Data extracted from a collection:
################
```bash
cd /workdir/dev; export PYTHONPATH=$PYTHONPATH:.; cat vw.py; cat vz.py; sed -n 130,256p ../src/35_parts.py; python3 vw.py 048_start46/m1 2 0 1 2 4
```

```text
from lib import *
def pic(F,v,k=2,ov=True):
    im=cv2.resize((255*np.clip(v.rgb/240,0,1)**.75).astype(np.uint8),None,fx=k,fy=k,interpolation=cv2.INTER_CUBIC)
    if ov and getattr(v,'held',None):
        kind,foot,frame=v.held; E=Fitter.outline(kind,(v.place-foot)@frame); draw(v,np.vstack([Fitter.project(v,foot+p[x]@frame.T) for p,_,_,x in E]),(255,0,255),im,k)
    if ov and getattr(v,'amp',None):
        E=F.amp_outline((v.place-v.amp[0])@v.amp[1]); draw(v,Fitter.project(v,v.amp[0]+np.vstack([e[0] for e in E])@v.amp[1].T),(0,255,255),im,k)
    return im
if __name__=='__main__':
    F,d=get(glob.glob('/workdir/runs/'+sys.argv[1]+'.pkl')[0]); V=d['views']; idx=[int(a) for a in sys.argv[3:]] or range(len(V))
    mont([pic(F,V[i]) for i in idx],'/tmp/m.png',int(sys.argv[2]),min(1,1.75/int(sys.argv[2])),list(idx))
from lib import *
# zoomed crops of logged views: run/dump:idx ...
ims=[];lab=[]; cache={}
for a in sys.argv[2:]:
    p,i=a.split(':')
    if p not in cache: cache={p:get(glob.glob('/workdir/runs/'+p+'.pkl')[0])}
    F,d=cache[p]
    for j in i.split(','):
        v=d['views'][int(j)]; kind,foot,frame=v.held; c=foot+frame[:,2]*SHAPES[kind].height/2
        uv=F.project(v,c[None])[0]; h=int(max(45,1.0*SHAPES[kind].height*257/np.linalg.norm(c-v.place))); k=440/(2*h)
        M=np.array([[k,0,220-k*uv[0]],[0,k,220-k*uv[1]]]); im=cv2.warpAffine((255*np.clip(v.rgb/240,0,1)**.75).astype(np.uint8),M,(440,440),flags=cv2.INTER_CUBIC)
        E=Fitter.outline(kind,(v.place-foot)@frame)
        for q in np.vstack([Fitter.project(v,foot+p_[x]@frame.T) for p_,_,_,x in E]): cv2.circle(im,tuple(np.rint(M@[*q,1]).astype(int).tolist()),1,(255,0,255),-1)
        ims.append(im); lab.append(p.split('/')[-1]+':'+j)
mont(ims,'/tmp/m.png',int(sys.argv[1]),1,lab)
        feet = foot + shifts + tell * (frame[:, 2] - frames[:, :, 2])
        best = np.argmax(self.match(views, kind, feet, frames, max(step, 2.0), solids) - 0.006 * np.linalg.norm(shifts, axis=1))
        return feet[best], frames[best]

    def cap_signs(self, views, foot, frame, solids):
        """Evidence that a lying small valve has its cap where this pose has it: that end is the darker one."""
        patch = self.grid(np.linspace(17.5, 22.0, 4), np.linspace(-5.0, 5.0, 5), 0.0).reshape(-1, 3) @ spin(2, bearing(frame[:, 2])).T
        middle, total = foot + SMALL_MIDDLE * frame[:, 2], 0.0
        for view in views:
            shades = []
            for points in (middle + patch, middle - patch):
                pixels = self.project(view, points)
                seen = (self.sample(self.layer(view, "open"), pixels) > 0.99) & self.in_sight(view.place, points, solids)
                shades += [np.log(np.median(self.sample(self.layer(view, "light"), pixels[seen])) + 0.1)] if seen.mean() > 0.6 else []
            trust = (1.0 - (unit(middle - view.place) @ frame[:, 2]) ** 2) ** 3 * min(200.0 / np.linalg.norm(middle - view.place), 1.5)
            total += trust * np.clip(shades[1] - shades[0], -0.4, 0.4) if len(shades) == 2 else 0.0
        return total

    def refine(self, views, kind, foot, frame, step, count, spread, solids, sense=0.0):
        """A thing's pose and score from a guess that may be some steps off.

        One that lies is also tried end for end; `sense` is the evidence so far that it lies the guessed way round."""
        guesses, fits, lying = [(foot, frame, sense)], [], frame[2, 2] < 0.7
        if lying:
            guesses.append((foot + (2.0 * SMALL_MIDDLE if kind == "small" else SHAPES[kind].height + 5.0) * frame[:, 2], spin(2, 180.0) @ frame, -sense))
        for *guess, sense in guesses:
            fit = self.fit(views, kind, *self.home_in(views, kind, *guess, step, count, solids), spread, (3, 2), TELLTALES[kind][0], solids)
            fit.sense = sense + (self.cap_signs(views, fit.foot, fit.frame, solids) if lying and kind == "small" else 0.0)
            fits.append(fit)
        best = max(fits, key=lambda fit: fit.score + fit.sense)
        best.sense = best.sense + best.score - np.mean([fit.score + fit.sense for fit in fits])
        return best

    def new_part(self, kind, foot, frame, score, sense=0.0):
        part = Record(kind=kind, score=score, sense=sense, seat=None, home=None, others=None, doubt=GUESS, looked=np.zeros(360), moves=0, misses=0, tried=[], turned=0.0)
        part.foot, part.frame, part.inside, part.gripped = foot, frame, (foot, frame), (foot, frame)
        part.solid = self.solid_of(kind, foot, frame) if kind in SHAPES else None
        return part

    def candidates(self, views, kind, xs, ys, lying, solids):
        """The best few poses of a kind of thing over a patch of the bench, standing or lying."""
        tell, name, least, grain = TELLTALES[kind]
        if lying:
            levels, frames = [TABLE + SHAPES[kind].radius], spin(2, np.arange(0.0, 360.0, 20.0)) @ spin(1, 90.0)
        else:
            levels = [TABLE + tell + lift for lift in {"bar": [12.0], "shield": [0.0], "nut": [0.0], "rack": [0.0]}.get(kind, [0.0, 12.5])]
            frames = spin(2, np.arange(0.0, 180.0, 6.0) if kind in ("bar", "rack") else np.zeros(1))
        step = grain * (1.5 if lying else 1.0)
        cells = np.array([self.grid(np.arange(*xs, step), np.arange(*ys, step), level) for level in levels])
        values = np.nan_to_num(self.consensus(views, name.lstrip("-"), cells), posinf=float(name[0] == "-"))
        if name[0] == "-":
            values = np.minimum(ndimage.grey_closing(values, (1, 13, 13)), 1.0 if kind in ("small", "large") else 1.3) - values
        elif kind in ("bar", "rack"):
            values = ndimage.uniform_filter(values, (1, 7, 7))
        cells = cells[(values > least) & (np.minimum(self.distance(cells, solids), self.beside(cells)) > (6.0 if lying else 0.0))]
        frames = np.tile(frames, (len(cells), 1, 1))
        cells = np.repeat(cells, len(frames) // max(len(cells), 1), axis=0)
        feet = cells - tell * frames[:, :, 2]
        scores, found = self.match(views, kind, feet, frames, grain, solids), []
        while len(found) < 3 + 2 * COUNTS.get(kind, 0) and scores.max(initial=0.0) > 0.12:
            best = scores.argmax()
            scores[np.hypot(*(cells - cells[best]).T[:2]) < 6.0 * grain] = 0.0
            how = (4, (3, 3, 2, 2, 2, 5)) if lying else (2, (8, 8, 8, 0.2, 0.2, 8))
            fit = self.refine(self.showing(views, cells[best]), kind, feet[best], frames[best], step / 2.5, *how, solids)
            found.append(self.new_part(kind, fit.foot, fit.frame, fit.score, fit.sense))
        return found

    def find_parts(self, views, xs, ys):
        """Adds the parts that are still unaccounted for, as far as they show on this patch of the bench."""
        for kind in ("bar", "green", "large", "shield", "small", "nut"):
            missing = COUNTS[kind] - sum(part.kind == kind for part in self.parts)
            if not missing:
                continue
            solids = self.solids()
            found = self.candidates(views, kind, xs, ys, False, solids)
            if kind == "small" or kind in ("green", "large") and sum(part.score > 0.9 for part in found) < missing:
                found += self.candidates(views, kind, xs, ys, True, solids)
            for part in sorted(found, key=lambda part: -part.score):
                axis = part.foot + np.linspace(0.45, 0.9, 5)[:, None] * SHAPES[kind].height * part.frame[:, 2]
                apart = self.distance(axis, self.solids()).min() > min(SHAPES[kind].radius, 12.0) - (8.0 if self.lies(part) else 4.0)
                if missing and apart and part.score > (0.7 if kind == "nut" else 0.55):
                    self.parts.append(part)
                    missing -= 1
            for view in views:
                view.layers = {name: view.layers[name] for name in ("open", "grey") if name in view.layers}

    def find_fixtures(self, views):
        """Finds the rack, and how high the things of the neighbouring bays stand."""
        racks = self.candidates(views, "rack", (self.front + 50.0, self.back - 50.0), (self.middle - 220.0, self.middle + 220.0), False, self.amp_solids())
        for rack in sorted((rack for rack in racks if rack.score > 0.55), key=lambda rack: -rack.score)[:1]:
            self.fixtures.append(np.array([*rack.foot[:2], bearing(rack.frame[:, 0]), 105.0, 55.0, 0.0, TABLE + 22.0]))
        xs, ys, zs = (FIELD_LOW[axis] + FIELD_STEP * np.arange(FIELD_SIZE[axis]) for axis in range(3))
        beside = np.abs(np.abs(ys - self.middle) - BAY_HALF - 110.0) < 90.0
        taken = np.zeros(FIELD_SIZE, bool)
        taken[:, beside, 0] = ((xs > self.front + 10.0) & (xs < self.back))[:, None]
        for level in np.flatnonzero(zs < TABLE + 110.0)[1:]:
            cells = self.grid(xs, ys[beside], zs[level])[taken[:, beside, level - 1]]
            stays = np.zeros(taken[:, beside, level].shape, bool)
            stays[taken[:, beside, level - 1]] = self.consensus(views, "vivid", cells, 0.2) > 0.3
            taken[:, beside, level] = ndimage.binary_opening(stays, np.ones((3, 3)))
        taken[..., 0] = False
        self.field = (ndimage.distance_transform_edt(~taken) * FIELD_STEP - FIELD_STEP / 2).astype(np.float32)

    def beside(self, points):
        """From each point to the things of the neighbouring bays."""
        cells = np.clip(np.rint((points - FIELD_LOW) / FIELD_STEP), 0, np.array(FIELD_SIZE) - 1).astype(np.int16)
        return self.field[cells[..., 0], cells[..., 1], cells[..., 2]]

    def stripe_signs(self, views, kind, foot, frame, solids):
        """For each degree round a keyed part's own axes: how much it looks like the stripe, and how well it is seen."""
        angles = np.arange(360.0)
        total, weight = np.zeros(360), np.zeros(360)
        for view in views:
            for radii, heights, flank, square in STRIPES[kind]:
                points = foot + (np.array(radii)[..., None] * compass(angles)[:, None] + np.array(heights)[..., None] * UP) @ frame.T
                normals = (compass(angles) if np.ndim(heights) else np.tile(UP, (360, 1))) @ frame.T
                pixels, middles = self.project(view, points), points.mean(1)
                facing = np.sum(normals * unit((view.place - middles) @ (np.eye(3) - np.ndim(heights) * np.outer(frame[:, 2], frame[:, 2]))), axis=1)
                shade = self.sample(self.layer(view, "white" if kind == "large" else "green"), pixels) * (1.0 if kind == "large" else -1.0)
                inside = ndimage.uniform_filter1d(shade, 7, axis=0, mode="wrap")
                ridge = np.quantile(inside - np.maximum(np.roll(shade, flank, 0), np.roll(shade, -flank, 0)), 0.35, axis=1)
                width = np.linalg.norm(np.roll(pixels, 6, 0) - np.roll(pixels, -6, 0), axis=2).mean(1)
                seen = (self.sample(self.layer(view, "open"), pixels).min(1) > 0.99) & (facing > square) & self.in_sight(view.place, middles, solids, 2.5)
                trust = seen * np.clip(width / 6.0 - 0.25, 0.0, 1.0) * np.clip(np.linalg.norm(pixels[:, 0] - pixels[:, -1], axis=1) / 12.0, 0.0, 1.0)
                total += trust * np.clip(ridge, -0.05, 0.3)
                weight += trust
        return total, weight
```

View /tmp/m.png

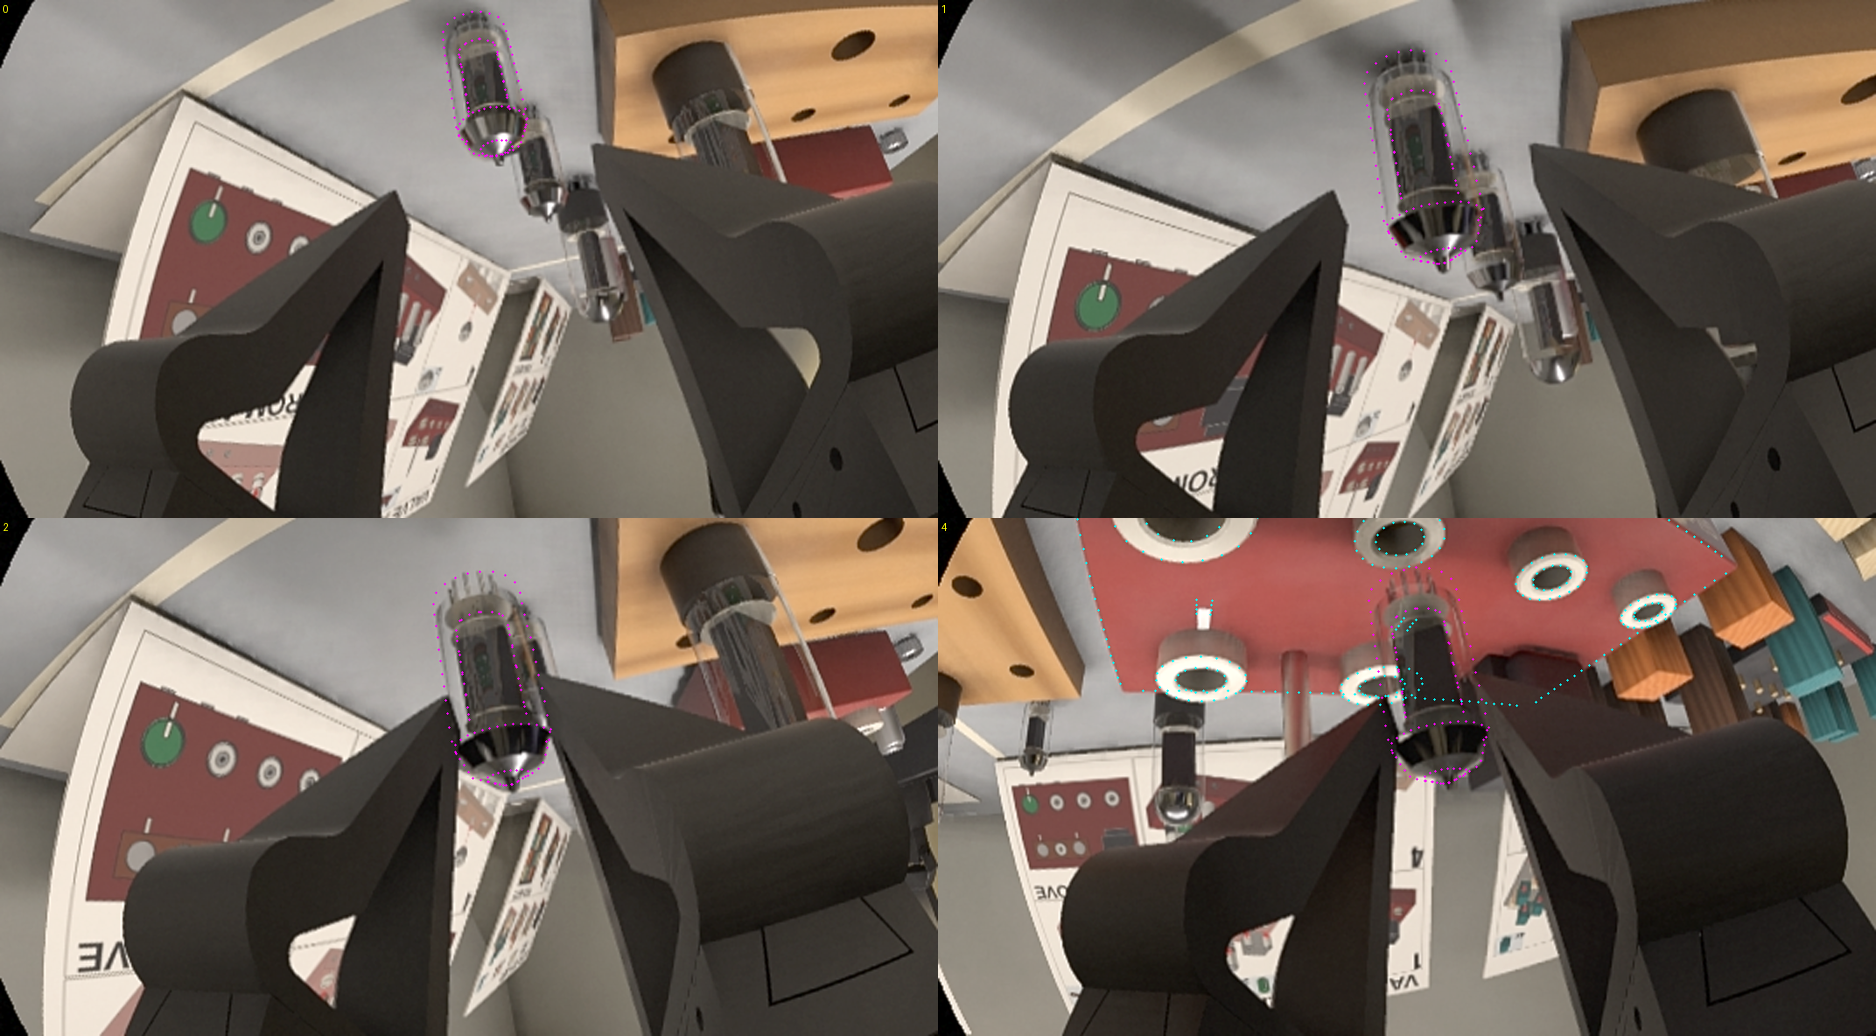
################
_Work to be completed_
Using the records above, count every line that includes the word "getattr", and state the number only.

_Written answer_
2